Enfin, le quotidien catalan Mundo Deportivo a pointé du doigt, le manque d’impact dans le jeu du Real, malgré l’atmosphère des grands soirs au Bernabéu : « L’équipe d’ Ancelotti a essayé, mais l’équipe d’Arteta , parfois sous-estimée, est sortie vivante du stade et a rendu les choses difficiles au Real Madrid , qui ne remportera pas le trophée cette année .Au fil des minutes, ce qui semblait inévitable s’est confirmé, et Madrid , à ce moment-là, a jeté l’éponge»
À lire aussi
Real Madrid-Arsenal : «Nous savions que nous allions gagner», affirme Declan Rice
L’Angleterre fière de ses Gunners
De l’autre côté de la Manche, l’ambiance est nettement plus festive en ce jeudi, puisque avec cette première qualification depuis 2009 en demi-finale de Ligue des champions, Arsenal fait les gros titres : «Précision, timing et courage aussi. Arsenal n’était ni abattu, ni effrayé. Aucun d’eux ne l’était : ni par la légende, ni par l’ambiance, ni par l’histoire, ni par les joueurs qui les ont précédés. Il n’y avait ni le fatalisme ni la peur qui ont laissé tant d’autres s’effondrer et tomber ici, ni la mystique madrilène. Dans les tribunes, les supporters ont chanté jusqu’à la fin de ce qui était peut-être la plus belle soirée de leur histoire européenne, célébrée sur la plus grande scène et avec faste.» a décrit The Guardian ce jeudi, fier de voir une équipe anglaise se hisser dans le dernier carré.
Encore plus euphorique, The Telegraph voit ici l’un des plus grands, si ce n’est le plus grand exploit d’Arsenal en Coupe d’Europe, sans oublier de mentionner la méforme évidente du Real cette saison : «Arsenal est sur le point de devenir grand et devrait y croire. On leur a dit que 90 minutes, c’est long – molto longo – dans ce grand stade. C’était pour le Real, pas pour eux. Malgré toutes les fanfaronnades, les manœuvres psychologiques et les manipulations, le Real a manqué d’idées, ce qui ne reflète ni l’image de son entraîneur Carlo Ancelotti, dont le temps semble toucher à sa fin, ni celle de ses grandes stars. »
La presse française admirative et désormais méfiante avant la demie face au PSG
Alors que les Gunners voient ces quarts de finale désormais derrière eux, les hommes d’Arteta viendront dans l’hexagone en début de mai prochain affronter le PSG en demi-finale retour de C1. La presse française, plutôt admirative du résultat d’Arsenal dans la capitale, aura désormais un autre œil sur le futur adversaire du PSG : «Auteurs d’une prestation moins spectaculaire mais tout aussi sérieuse que lors du match aller, les Gunners ont éteint mercredi les velléités de come-back du Real Madrid(…) A Paris de ne pas se faire manipuler par les nombreuses combinaisons qui les avaient déjà déstabilisés (en octobre dernier) tout en essayant de limiter les fautes commises proches de la surface» a commenté L’Équipe, revenu notamment sur le dernier affrontement entre le PSG et Arsenal à l’Emirates Stadium (2-0), où les Parisiens très loin de leur forme actuelle avaient chuté pour la première fois en C1 cette année.

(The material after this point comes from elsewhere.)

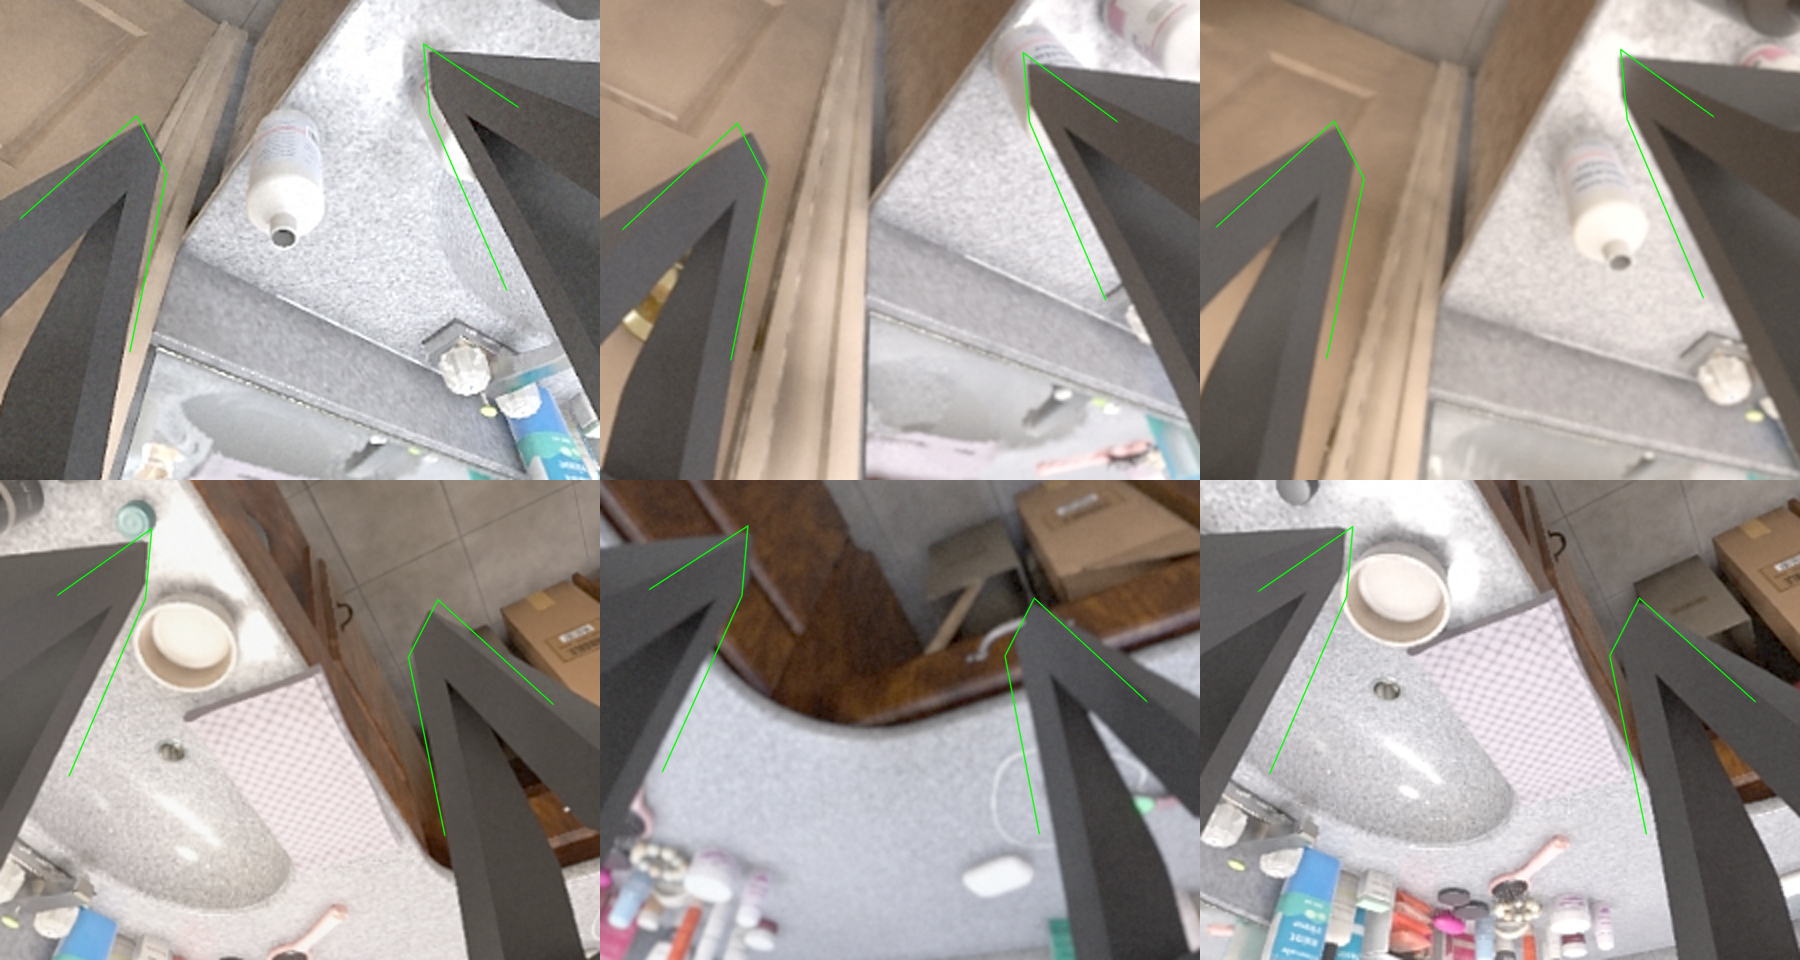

De son côté Le Figaro annonce un clash sur la route vers la finale à Munich, pour les Parisiens, qui semblent désormais à la hauteur contre cet Arsenal : «En clair, on ne risque pas d’assister à un copié-collé du match du 1er octobre. Rappelons que, contrairement aux deux tours précédents, le PSG se déplacera à l’aller, le 29 avril, avant de recevoir le 7 mai, pour le match retour. Rappelons aussi que les deux clubs s’étaient déjà croisés à quatre reprises avant cette saison, Paris ayant pris le meilleur sur Arsenal au bénéfice du but à l’extérieur en phase de groupes de C1, en 2016-17 (1-1, 2-2), après avoir été éliminé par les Gunners en demi-finales de la Coupe des coupes, en 1994 (1-1, 1-0).»